The allegations first came to light in an interview Mr. Okah granted Arabic satellite television, Al Jazeera in October 2010 weeks after the blast. In the interview, he blamed the attacks on Mr. Jonathan’s aides and claimed he was arrested for refusing to influence MEND, to retract its claim of responsibility.
Since then, Mr. Okah has been denied bail at least twice, with one at the South Gauteng High court, Johannesburg where he is filing a new application for bail based on “new facts.”
Ahead of the start of trial October, Mr. Okah confirmed he has been availed with the details of evidences planned to be used against him.
The statements and exhibits, contained in a police docket obtained by the investigating officer, bear allegations the Nigerian government- now through its South African counterpart- put forward against the alleged former militant leader.
The previously known details contain claims of alleged phone communication between Mr.
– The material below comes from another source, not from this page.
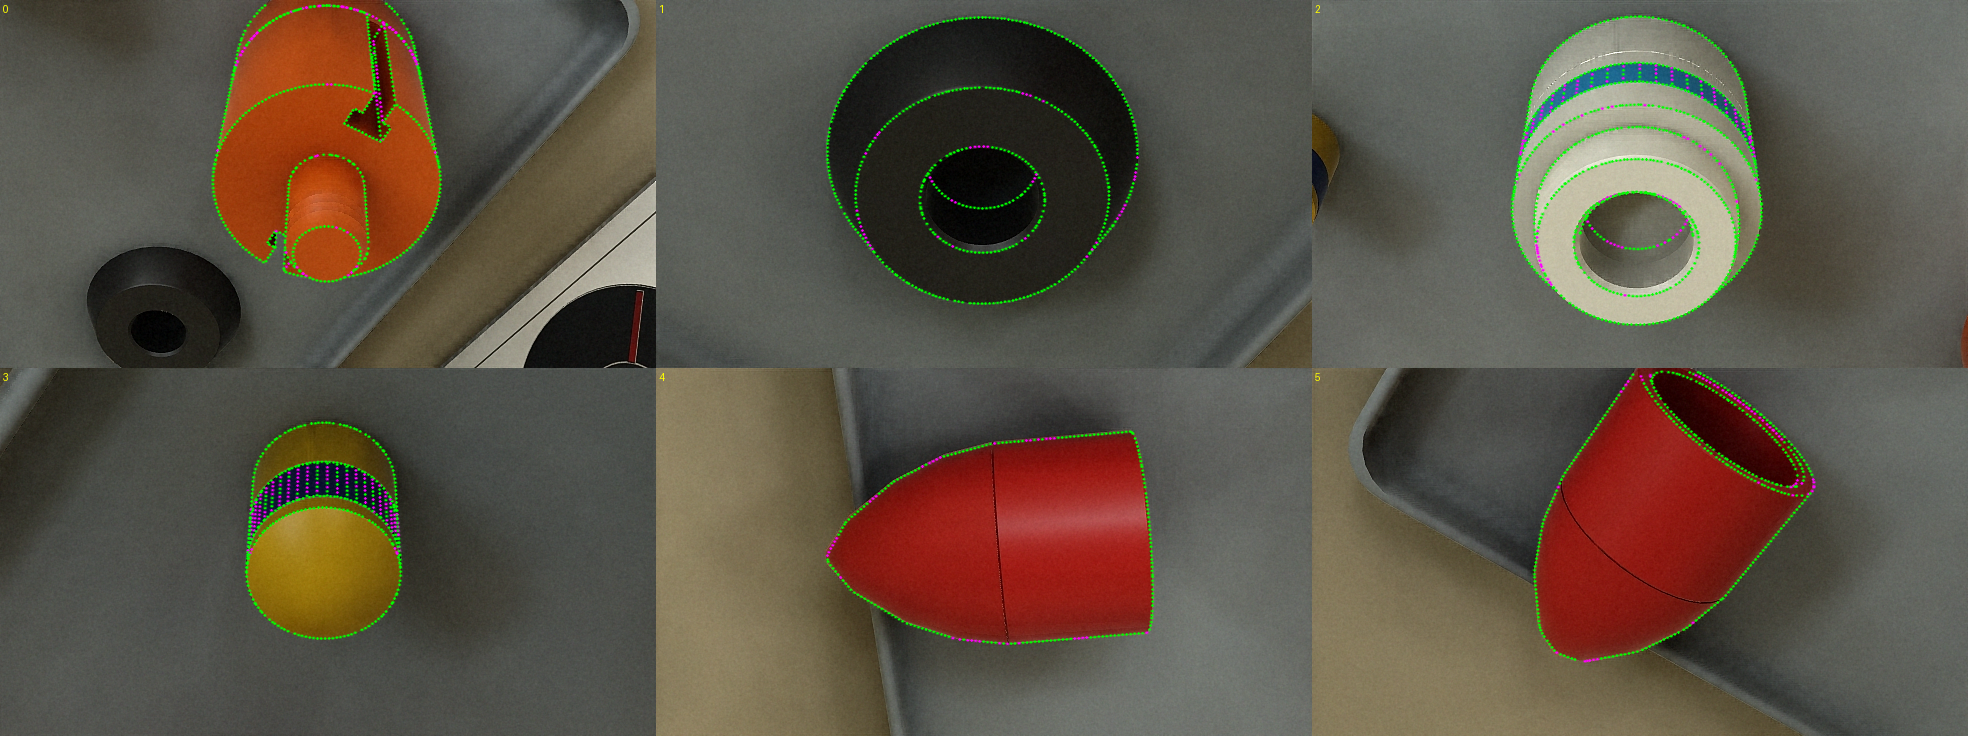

Okah and the those who carried out the attacks, allegedly on his orders, computer records, photographs purporting to show incriminating images and other materials.
His new appeal for bail is based on those evidences which he describes as being “extremely weak”. Mr. Okah said none of the exhibits had been substantiated to be linking him to the crime, and concluded that based on those claims, “It was unlikely that the state will be successful in a criminal prosecution against me.”
Despite Mr. Okah’s repeated denials of links to MEND and its attacks, his narration paints a picture of a former powerful figure whose influence over ex-militants, was courted by politicians, in the same breath regarded as a threat.
He spoke with Mr. Jonathan several times on phone, a telltale aspect of a long-standing relationship he said started in 1999 while the president was the deputy governor in Bayelsa state.
While the nation faced a leadership crisis during the sickness of late President Umar Yar’adua in 2009, Mr. Okah emerged a prominent figure in the aftermath of a successful amnesty programme for the Niger Delta militant, initiated by Mr. Yar’adua.
Politicians knew he could influence the ex-fighters and even what continued to go on in the oil rich creeks. It was a role President Jonathan needed, Mr. Okah’s statement pointed out, as did prospective opponents for the 2011 election like former military ruler, Mr. Babangida, and even current petroleum minister, Diezani Alison-Madueke.
Mr. Jonathan repeatedly sent his aides, including Godsday Orubebe (Niger Delta minister), Oronto Douglas, and others to him in South Africa, to seek his support, he said.
His indifference, amid reports he was rooting for Mr. Babangida, as well as his refusal to rein MEND in on the statement, informed his arrest, Mr. Okah said.
He claim he was close to Jonathan so much so, Mrs. Alison-Madueke, then a minister of Mines and Steel, needed his support for President Jonathan to pick her ahead of Odein Ajumogobia, for the petroleum slot.
“The last call I received from Ms Madueke was at 6:41:35 on 4 April 2010 during which she thanked me for my contribution in influencing her appointment as Minister of Petroleum,” he said.
He said he was in touch with the president’s close aides when the October 1, 2010 bomb came off, and had no inkling his arrest was being planned.